The greatest President
the US never had

Huey P. Long was without a doubt the greatest US politician who ever lived.

Education

Blessed with a brilliant mind and photographic memory, Huey Long easily circumvented the obstacles that prevented most rural children from attaining a formal education. Huey repeatedly skipped ahead — eventually passing the Louisiana bar exam at age 21 without a single diploma.

Huey's mother was determined that her nine children be well educated to achieve their fullest potential. There was no public school in Winnfield, so she home-schooled her children until more formal education became available. Huey and the youngest children would listen to their older siblings' lessons from underneath the kitchen table.

In 1903, at age 11, Huey started fourth grade in public school. Far ahead of his class, he was quite bored. Huey was a quick study and later convinced his teacher to let him skip seventh grade. In 1910, after completing the eleventh — and supposedly final — grade of school, a twelfth grade was added as a requirement for graduation. Huey circulated a petition against the additional year and was expelled. Consequently, he never officially graduated from high school. (He was posthumously awarded a high school diploma.)

Huey was an excellent debater in high school and won a scholarship to Louisiana State University as third prize in a statewide debating competition in Baton Rouge. However, he could not afford the textbooks or room and board to attend. Instead he became a traveling salesman. At age 17, he began touring the South for various companies, selling everything from cooking oil to patent medicines.

When sales jobs dried up, Huey’s mother saw an opportunity for her talented son to become a preacher as she had always hoped. She sent him to his older brother, George, in Shawnee, Okla., to attend seminary classes at Oklahoma Baptist University. After one semester, Huey concluded that he did not have the gift for preaching and decided to give the University of Okalahoma Law School a try. Once there, he found campus politics more interesting than his classes and left school for a good sales job at the end of the term.

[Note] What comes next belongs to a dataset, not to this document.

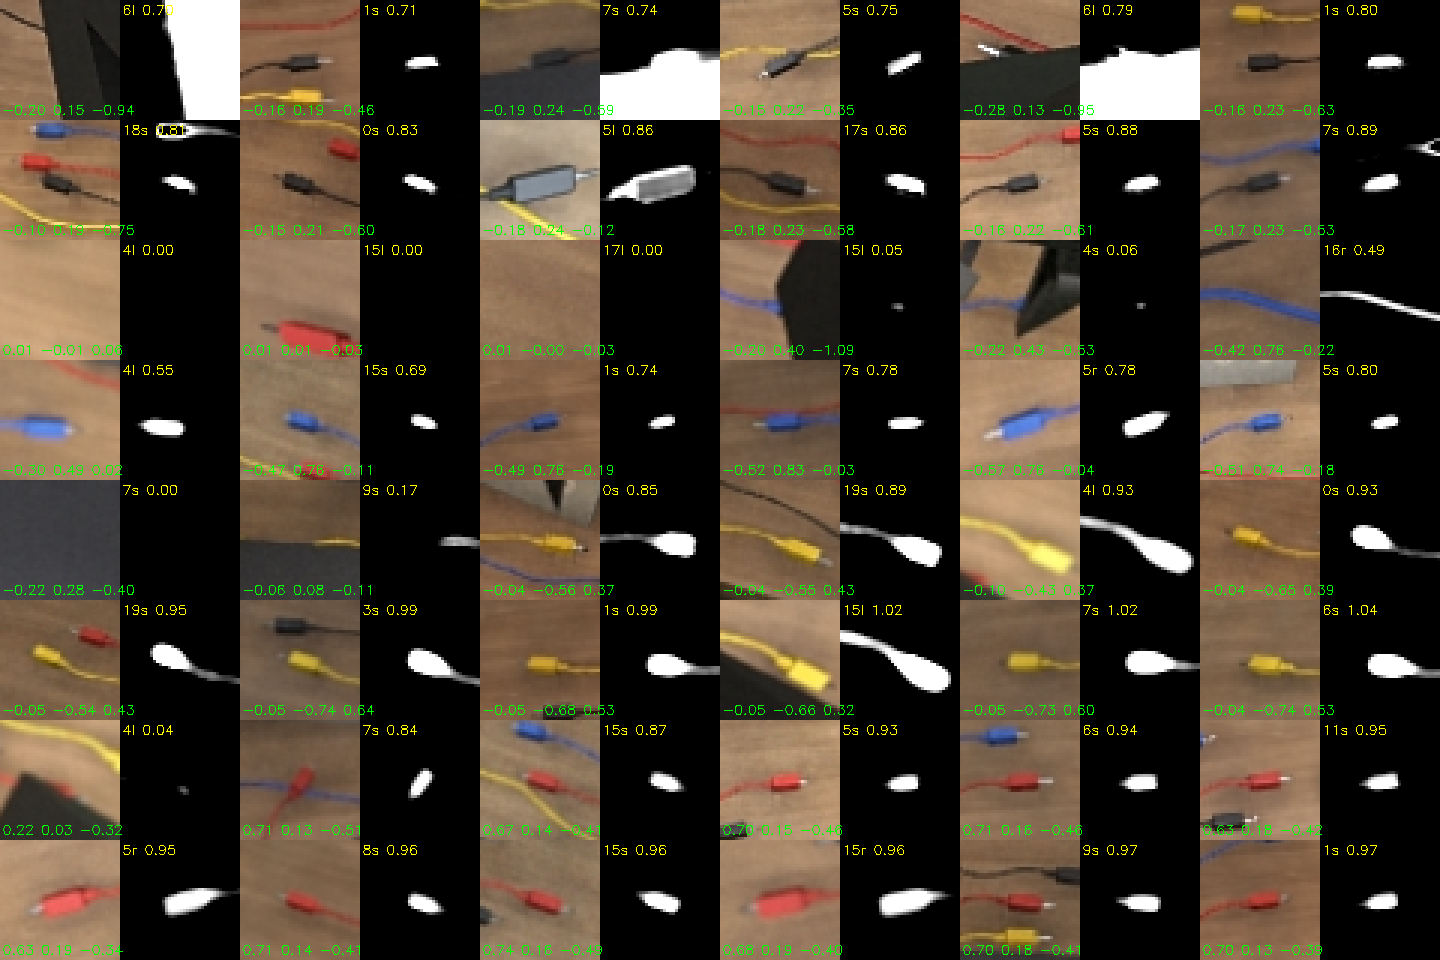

Huey's oldest brother, Julius, an attorney, counseled him to continue his law studies at Tulane University Law School in New Orleans. Julius gave him a detailed outline of which classes to take and enough money to last Huey and his bride, Rose, for one year. In 1915, after only one year at Tulane, Huey obtained permission to take a special oral bar exam before the examining committee. He passed easily and returned to Winnfield at age 21 to practice law.

Early Career

In 1915, Huey opened his law office above the Winnfield Bank, where his Uncle George was bank president, using a wooden dry goods box as his first desk. (Rose sewed a cloth skirt for his “desk” to make it more presentable.) Huey stated proudly that he never took a case against a poor man and won notoriety for successfully representing a widow against the bank.

He made a name for himself by taking on the biggest businesses in town and became unpopular among the upper class. Huey also lobbied the state legislature for workers’ compensation reform and developed a reputation as an outspoken reformer.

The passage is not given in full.